Since Critical Path failed, many companies have stepped up to fill their shoes. There are zillions of low cost providers of email who do a competent job. In fact, there are many providers of free email that do a better job than the for-fee companies.

That's the power of economy of scale. With enough users, the opportunity gets ahead of the costs. Companies can offer free email at large enough scale that the marginal cost of an account is less than the ad revenue each account generates.

Today, the wheel of reincarnation is at work, bringing us managed hosting at reasonable costs.

What do you have to do to deploy an internet server? You need to have a data center (power, air conditioning, connectivity), the physical server, and software, software, and more software. You need to install an operating system. You need to update the operating system. You need to configure IP addresses, gateways, RAID, etc. You need backup procedures and restore procedures. And lots of other things.

The same economy of scale applies. I can rent a managed server from many companies today at very reasonable prices. I then need *no* administrators.

That's the theory. In practice, the managed server companies fall into two camps: too expensive or too incompetent.

In the too expensive category, the consideration is how much it costs for managed hosting versus doing it all yourself. If a server costs $1,000 per month, and an administrator costs $100k per year, then the break even is at about 8 servers. If you need fewer than 8 servers, then clearly the managed hosting makes sense.

Be careful though: if you think you might need more than 8 servers someday, and you start with managed hosting, there is a trap. When you get to the point that you need more than 8 servers, you are likely in a situation where you are growing fast and don't have time to rethink your hosting situation.

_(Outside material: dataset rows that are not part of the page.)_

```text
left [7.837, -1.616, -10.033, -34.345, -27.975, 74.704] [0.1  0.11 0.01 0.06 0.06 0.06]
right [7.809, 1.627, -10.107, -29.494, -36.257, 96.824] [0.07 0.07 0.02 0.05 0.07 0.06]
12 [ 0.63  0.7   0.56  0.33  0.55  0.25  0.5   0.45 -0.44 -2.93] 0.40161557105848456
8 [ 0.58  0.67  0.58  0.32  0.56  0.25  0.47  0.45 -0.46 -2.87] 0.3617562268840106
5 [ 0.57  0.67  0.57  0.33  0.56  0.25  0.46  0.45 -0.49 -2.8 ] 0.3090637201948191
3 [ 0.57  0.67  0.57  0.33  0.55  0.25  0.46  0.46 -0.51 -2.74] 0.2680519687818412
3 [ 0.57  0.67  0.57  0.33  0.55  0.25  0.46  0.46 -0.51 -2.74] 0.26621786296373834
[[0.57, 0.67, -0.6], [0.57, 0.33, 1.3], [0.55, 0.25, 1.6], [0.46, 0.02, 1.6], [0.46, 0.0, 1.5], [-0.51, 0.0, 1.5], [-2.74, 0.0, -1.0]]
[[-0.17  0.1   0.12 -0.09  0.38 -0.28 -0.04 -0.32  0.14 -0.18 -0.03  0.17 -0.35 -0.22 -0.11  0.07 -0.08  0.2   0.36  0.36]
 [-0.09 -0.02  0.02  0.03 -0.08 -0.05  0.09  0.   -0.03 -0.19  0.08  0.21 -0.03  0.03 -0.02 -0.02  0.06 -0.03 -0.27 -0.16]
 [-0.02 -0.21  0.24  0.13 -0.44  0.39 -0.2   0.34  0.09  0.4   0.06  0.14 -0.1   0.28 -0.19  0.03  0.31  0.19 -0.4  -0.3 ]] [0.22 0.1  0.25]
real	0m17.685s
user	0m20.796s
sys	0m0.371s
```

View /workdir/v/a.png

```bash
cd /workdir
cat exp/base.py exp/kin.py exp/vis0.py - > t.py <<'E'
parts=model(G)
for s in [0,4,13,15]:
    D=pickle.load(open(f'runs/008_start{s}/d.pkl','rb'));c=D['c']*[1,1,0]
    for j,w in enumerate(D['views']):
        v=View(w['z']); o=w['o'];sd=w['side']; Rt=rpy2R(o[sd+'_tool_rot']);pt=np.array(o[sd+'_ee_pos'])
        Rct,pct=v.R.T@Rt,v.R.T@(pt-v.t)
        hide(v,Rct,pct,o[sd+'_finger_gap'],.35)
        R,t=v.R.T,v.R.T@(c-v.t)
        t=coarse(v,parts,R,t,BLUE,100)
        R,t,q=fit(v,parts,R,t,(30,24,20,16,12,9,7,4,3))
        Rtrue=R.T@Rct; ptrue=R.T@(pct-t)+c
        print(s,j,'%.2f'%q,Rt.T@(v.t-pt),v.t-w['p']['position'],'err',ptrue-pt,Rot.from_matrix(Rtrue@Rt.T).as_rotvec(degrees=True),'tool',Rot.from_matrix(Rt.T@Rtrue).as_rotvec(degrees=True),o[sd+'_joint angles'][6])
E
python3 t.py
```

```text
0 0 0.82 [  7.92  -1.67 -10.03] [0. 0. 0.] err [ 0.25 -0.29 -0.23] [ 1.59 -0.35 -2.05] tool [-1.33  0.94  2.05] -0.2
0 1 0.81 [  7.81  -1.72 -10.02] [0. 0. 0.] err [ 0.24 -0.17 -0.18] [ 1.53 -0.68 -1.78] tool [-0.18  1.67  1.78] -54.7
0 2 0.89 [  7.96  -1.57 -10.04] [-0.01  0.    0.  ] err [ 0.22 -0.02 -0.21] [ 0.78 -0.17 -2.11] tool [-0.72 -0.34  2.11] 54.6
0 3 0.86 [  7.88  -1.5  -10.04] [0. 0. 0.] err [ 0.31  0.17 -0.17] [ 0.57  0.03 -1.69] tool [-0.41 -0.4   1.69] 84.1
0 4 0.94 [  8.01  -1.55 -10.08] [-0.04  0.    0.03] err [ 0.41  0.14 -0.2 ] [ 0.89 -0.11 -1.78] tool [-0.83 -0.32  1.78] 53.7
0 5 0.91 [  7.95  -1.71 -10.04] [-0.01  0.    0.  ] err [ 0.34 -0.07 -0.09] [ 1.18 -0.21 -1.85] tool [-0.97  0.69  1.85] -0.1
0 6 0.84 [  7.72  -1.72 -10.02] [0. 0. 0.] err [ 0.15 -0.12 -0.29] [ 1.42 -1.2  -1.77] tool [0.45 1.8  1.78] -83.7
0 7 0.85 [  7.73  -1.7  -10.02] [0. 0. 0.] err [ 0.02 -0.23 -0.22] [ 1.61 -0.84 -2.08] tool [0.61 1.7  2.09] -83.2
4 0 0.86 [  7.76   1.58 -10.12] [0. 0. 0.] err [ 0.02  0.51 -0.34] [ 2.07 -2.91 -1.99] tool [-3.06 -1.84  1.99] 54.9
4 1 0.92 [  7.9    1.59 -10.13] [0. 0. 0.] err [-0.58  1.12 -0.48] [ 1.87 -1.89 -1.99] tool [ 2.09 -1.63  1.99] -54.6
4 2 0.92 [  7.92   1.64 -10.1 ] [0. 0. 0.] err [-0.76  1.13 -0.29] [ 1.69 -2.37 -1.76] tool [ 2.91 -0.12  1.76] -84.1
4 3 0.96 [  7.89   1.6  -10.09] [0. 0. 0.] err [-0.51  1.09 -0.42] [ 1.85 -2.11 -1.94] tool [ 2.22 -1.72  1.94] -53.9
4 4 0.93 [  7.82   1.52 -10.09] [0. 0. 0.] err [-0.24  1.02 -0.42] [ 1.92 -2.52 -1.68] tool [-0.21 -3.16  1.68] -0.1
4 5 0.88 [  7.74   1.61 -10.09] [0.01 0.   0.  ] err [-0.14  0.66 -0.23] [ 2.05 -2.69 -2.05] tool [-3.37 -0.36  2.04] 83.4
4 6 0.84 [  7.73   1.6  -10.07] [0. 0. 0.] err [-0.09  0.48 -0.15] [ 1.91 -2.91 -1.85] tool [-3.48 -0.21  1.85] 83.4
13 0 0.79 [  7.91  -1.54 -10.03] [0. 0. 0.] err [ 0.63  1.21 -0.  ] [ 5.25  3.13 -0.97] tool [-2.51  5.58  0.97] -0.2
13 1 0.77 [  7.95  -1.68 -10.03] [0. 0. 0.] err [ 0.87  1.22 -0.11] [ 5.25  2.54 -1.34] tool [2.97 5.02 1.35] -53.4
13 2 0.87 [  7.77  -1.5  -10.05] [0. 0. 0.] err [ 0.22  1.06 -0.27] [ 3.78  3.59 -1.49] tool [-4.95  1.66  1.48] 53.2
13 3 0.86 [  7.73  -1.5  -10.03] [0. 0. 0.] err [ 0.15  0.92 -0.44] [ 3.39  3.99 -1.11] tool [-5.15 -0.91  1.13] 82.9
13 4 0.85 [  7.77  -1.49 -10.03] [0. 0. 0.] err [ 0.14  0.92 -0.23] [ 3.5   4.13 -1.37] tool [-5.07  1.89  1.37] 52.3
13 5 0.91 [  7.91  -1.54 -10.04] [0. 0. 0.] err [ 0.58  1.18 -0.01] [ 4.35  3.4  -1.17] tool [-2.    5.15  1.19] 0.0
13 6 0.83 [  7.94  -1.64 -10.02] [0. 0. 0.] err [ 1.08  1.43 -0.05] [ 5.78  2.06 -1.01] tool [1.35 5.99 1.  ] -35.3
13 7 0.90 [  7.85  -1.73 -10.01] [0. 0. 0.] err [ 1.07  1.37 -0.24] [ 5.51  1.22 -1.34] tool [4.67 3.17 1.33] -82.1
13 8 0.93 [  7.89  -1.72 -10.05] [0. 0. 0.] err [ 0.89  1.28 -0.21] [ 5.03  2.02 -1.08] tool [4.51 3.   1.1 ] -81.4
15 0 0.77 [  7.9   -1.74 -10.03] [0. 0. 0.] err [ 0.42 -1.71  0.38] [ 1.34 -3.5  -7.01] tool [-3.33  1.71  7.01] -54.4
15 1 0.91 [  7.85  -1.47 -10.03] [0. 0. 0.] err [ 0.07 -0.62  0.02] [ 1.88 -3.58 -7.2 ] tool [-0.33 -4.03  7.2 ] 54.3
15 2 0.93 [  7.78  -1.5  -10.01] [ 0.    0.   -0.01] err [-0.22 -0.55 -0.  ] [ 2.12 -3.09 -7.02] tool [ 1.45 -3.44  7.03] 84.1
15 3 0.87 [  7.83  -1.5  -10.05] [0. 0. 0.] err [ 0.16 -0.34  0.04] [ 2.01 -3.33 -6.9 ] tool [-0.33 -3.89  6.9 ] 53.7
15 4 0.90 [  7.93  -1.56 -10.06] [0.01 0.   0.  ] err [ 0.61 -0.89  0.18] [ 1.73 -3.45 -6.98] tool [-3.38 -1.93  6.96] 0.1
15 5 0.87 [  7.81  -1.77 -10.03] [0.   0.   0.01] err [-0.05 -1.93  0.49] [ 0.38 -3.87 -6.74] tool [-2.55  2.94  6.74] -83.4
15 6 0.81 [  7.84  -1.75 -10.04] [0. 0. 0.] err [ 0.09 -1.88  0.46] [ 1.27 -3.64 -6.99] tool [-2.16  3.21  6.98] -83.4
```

You might end up renting 20 servers or 100 servers at a price that will seem very expensive. Of course, that's a high quality problem.

What about the fact that a managed hosting provider will be able to apply economy of scale to the administration and do a better job than your one employee could do?

Which brings us to the other category: too incompetent. When theory meets practice, you have an opportunity for discrepancy. It's true that the managed hosting companies should be able to do better than employees. The problem is that, in many cases, they aren't doing so yet.

I've been testing the waters for inexpensive managed hosting, and it's not pretty. It has to get better because economy of scale and the free market will make it happen. It's just not there yet.